Em tempos em que vice-presidentes da Caixa Econômica Federal estão sendo afastados devido a suspeitas de irregularidades e a Lei 13.303/2016 já vem sendo um filtro às nomeações políticas para as diretorias de várias estatais, o trabalho da EY evidencia um cenário preocupante. No âmbito federal, a grande maioria das empresas estatais não tem um alto grau de aderência à Lei das Estatais. Em alguns Estados, o quadro é mais grave. Apenas 16 unidades da federação regulamentaram a Lei das Estatais. Segundo Pontes e sua equipe, Mato Grosso do Sul, Rondônia, Acre, Amazonas, Roraima, Amapá, Tocantins, Maranhão, Piauí, Rio Grande do Norte e Sergipe sequer definiram os dispositivos legais que garantirão a aplicação, por suas empresas estaduais, da proposta aprovada pelo Congresso Nacional e sancionada pelo presidente Michel Temer em meados de 2016.
 
É difícil imaginar que governadores e deputados estaduais ainda levarão essa discussão adiante de forma racional e transparente em tão pouco tempo. Além disso, em abril governadores que concorrerão à reeleição precisarão sair dos cargos, o que pode deixar eventuais procedimentos para a regulamentação da lei à deriva.
 
Há um longo caminho a se percorrer, destaca a equipe da EY. As exigências da Lei 13.303/2016 passam, por exemplo, pela instituição de conselhos de administração compostos por 7 a 11 integrantes, dos quais 25% devem ser independentes. Seus componentes precisam ter experiência comprovada e formação acadêmica. Há restrições também a candidatos com atuações recentes em partidos políticos, entidades sindicais ou fornecedores dessas companhias.
 
A legislação obriga ainda a realização de auditorias, a criação de conselhos fiscais, a adoção de práticas de gestão de riscos e controles internos, a elaboração de códigos de condutas e integridade, o oferecimento à população e ao público interno de canais de denúncias.

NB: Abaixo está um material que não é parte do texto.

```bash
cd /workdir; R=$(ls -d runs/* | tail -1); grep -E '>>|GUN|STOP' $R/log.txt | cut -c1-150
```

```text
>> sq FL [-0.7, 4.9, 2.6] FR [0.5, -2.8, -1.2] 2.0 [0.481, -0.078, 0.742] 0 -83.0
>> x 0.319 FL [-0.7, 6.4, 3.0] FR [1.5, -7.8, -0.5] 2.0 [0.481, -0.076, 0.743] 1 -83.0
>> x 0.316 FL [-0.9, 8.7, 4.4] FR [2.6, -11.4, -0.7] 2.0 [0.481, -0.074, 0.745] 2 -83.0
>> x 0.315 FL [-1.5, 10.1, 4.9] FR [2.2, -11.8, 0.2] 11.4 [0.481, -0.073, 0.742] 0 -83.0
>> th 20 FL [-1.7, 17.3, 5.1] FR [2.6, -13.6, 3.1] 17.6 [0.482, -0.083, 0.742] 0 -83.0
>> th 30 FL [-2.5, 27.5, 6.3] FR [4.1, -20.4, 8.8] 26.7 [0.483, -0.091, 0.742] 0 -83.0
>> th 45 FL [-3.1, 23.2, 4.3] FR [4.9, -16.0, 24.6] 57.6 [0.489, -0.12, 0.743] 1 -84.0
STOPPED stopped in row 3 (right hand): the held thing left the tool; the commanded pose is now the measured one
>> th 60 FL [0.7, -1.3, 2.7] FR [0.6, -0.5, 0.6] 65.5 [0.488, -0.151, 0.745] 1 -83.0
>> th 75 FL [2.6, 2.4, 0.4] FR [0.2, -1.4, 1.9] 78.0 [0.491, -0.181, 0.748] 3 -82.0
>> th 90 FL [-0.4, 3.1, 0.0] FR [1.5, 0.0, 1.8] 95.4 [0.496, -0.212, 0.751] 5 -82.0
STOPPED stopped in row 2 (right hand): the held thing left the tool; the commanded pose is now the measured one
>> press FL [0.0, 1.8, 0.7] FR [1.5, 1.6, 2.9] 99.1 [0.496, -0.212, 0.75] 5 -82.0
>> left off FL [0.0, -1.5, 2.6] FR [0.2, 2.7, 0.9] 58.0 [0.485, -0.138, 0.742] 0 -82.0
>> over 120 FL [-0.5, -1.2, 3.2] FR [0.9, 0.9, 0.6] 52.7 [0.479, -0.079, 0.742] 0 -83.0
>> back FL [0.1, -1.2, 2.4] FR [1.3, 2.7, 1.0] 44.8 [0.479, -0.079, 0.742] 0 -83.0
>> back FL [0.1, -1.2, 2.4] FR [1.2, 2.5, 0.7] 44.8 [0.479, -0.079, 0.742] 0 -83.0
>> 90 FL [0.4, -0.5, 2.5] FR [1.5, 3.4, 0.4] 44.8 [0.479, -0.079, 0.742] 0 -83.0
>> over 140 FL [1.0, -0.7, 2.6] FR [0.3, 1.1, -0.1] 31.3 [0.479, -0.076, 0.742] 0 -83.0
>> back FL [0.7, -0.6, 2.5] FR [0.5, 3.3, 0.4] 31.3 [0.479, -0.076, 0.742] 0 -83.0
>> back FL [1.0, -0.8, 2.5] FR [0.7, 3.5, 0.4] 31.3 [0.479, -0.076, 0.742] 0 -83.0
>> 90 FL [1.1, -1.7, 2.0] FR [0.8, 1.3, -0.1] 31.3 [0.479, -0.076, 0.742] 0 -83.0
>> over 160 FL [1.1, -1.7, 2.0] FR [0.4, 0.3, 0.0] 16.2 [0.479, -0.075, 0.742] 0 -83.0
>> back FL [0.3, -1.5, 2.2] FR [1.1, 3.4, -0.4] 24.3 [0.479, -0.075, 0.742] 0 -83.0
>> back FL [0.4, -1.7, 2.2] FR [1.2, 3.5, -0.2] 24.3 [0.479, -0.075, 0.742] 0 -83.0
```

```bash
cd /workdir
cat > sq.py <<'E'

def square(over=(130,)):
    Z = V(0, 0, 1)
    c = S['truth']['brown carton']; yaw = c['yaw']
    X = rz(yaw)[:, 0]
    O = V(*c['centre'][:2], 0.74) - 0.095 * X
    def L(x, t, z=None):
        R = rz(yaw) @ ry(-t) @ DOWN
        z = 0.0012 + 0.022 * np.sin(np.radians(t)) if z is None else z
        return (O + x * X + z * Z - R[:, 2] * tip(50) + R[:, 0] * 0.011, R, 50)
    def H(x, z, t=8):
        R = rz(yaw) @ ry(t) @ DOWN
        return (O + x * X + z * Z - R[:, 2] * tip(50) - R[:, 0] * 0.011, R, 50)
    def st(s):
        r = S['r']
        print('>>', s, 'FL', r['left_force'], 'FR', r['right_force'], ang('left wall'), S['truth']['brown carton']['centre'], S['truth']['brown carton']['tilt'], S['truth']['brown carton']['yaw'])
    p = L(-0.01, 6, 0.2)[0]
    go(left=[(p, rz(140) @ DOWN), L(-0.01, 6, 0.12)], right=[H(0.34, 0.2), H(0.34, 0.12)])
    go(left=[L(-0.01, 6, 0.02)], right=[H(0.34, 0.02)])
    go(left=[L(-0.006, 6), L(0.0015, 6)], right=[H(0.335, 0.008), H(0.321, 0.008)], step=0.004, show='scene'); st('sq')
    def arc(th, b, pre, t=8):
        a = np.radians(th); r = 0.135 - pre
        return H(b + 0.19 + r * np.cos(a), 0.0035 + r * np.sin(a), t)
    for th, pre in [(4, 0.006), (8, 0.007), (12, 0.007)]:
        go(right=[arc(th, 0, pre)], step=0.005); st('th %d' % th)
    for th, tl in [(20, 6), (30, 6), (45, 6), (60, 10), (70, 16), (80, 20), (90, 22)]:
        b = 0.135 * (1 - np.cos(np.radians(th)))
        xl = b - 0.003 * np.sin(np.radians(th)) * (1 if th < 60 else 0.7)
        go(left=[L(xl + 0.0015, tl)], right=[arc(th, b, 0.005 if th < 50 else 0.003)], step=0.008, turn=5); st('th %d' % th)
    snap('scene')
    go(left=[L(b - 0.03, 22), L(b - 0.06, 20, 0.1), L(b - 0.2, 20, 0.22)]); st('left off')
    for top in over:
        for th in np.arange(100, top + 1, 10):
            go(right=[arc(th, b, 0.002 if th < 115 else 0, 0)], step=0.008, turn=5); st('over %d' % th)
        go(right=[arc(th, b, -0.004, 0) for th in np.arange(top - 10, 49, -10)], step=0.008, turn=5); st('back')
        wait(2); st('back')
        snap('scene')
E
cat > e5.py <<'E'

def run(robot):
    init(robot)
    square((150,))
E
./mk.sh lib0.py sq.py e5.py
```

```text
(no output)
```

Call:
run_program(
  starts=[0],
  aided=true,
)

Outras medidas de gestão estabelecidas são: a elaboração de estratégias de longo prazo, a divulgação das remunerações dos administradores, a avaliação de desempenho e a divulgação sobre distribuições de dividendos, além da definição de estatutos.
 
Para usar critérios mais flexíveis de contratação, a empresa estatal precisa adotar esses e outros instrumentos jurídicos e gerenciais que, pelo menos em teoria, evitam práticas abusivas. Trata-se de um conjunto de medidas complexas, mas justamente por isso o prazo para a aplicação dessas regras, fixado em dois anos, foi considerado bastante razoável.
 
Os debates sobre a criação de uma lei de responsabilidade das empresas públicas ganharam impulso após a Operação Lava-Jato, enquanto se discutia também o processo de transição entre os governos de Dilma Rousseff e Michel Temer. Acuado, o meio político reagiu como de costume. Atuou para agradar a plateia e tentar mostrar que estava determinado a combater malfeitos e esquemas de corrupção.
 
Como mostra o estudo conduzido por Luis Pontes, Rafael Colnago e Daniel Silveira, da EY, a Lei das Estatais é a etapa recente de um processo crescente de regulamentação dos assuntos de governança e riscos no setor público. A aplicação da lei deveria servir de oportunidade para a transformação dessas organizações, com vistas a mais agilidade, desempenho e transparência.
 
Hoje, no entanto, infelizmente um dos riscos é a potencial insegurança jurídica que pode ser criada em diversos segmentos da economia, caso várias empresas de fato desrespeitem o prazo fixado. Há que se ter, também, um monitoramento efetivo, pelos órgãos de controle, da ocupação de cargos e o uso das empresas em um ano eleitoral. A Lei das Estatais reduz as brechas para nomeações estritamente políticas, mas sempre é bom lembrar que vários delatores do esquema desvendado pela Operação Lava-Jato poderiam se enquadrar nos critérios estabelecidos pela atual legislação. Eram quadros técnicos e antigos da Petrobras, mas se tornaram integrantes de organizações criminosas.